If love is a carefully woven braid—bound with intention, patience, and trust—then hate is a knotted mess, chaotic and overwhelming but not impossible to unravel. The same qualities that weave something strong and enduring are the ones needed to undo what's been twisted and tangled. It may seem counterintuitive, but the presence of one reveals the potential for the other. What holds things together can also be what frees them—if we are willing to do the work.
The work is the willingness to listen and learn.
The work is staying open to the possibility that we don’t have the whole truth.
The work is building bridges—finding the ‘us’ in ‘them.’
The path to cultivating love and dismantling hate is the same: stay curious.
To confront hate is to confront our own fears and our own capacity for hate. It’s easy to engage with those who share our values and worldviews. But making space for people who don’t can feel like walking into an abandoned house in the middle of nowhere. Hate, like mould in a dark room, thrives in neglect. So, we must be brave and willing to enter and expose what’s quietly forming in the shadows. To change the conditions in which it grows. To tend to it the same way we would tend to a child or a broken heart.
We often think of hate as the opposite of care—the opposite of love—but hate is inextricably connected to care. It emerges from distorted care—wounded care, forgotten care, care that’s been rejected, dismissed, or turned inward until it calcifies into something sharp. Judgement, charged words, a weapon—its manifestation lives on a spectrum of pain and power. Whether it’s internalized or acted upon, it changes us and alters how we perceive ourselves, others, and the world around us.

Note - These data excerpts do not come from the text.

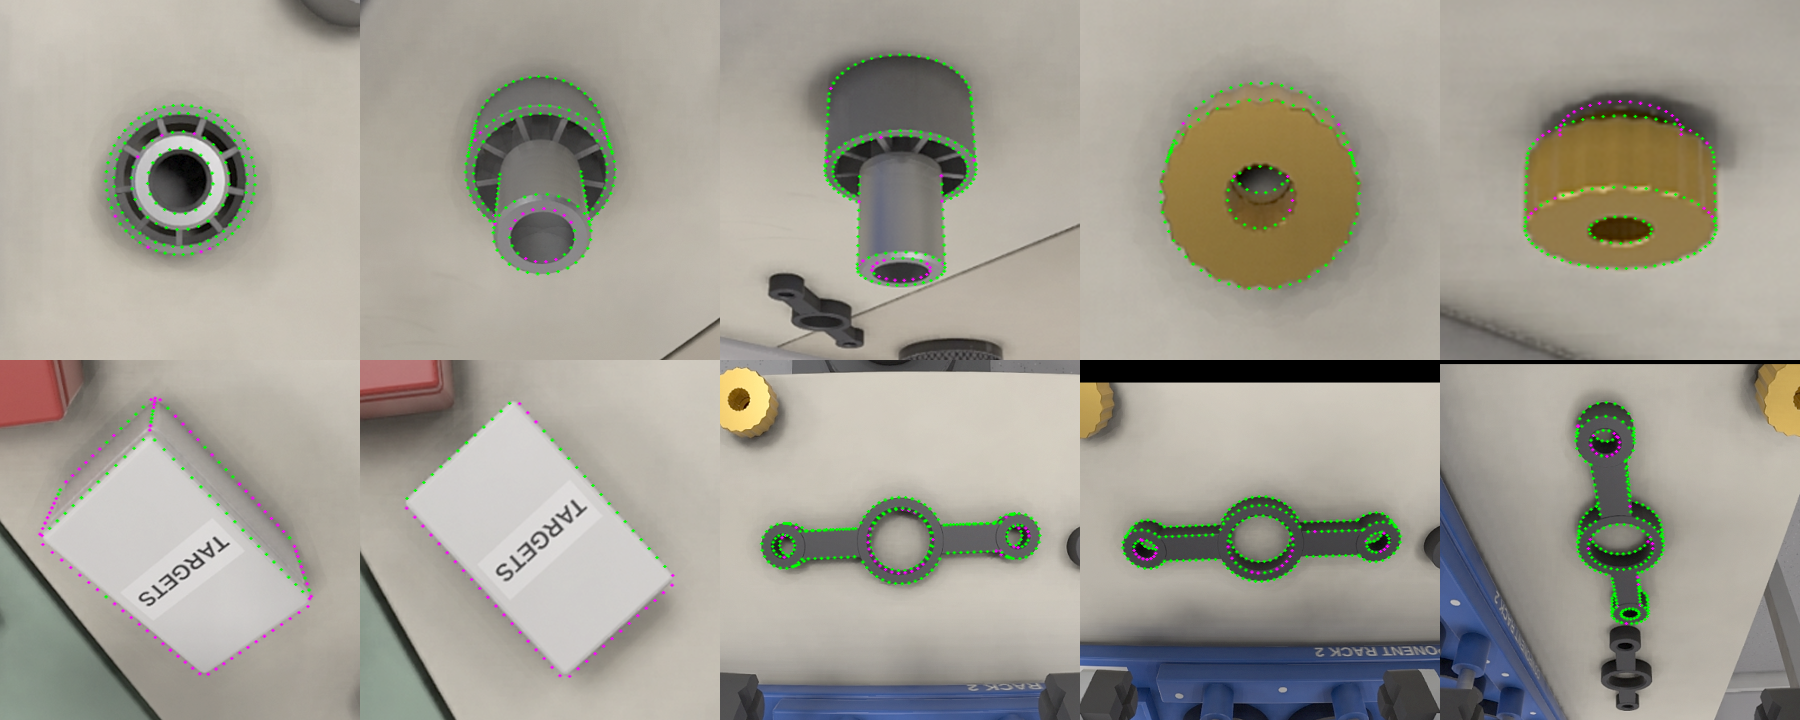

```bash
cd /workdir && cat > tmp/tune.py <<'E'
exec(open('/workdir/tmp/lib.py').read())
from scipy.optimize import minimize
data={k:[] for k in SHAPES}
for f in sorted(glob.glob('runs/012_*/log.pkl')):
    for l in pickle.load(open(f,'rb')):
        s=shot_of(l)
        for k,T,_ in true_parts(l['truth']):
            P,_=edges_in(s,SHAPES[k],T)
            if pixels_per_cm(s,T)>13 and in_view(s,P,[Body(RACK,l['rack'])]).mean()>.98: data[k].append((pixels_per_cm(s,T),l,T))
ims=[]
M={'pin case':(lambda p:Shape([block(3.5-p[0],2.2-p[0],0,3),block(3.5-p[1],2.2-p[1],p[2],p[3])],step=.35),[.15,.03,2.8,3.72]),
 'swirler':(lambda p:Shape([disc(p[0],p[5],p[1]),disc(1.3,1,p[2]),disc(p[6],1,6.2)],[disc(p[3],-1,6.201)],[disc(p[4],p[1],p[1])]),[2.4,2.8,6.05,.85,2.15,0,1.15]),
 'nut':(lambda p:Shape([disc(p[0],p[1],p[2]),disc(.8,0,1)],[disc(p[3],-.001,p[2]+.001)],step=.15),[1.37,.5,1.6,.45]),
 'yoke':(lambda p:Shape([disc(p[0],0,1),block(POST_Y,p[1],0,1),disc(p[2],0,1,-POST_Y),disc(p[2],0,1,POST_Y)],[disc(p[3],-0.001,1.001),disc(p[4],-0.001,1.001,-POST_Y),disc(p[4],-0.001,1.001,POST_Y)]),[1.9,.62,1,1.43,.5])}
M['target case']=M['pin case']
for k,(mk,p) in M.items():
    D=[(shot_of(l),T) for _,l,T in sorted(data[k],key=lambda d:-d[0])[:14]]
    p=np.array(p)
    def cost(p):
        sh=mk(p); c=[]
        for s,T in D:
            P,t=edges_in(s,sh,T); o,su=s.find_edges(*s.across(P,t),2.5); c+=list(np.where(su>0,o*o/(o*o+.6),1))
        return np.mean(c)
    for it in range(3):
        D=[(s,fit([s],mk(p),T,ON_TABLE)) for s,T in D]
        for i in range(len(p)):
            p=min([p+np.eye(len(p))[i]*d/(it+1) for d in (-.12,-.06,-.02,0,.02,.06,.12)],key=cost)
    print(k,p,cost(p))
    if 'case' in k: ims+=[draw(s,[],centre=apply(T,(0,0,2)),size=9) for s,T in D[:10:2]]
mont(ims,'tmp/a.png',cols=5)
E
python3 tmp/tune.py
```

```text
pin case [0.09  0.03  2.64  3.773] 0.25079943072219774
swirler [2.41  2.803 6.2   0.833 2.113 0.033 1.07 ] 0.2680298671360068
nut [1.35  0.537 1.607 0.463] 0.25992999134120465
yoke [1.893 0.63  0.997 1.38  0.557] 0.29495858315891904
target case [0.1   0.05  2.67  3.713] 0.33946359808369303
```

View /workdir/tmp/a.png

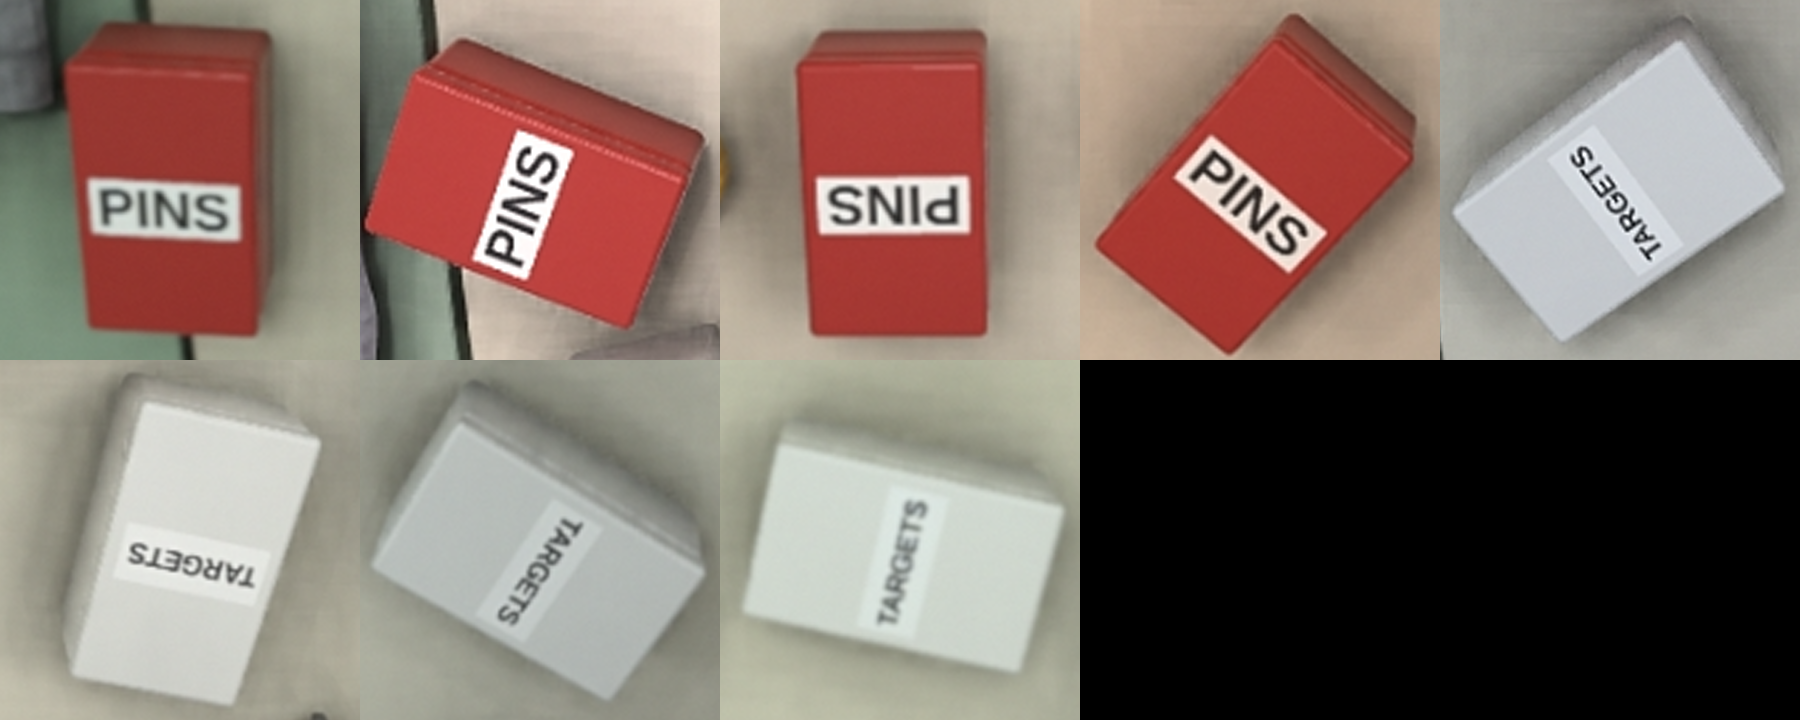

The end of empathy is the beginning of hate. Empathy is what keeps us tethered—to ourselves and to each other. It asks us to share our stories—our hopes, fears, beliefs, and our wildest theories. It asks us to stay open while drawing sacred circles around who and what needs protection. Empathy requires flexibility. It challenges us to acknowledge that all of us are capable of compassion and cruelty. But just because we have the capacity for hate doesn’t mean it’s inevitable. What is inevitable is evolution. How we evolve—what we become aware of, how deeply we understand ourselves and one another—shapes how we make sense of the past, meet the present, and design futures.
If we want to transmute hate, we have to begin where it begins: with what we care about, with who we care about, and with how willing we are to care even when it’s uncomfortable, inconvenient, or confronting. We need care that is not performative, conditional, or reserved for those who agree with us. We need care that calls us in, keeps us accountable, and invites us to consider the bigger picture. I’m not advocating for exposing ourselves to hate, violence, or sharing space with those who have no compassion or consideration for us. I’m advocating for an approach that centres the root cause of division and works actively and proactively to transform it at its core.
If hate is born from care that’s been left to take root in the emotional pain we avoid, then healing begins with remembering how to care—not just for ourselves or those who are easy to love, but for those who challenge our narratives and attachments.
That is the real work.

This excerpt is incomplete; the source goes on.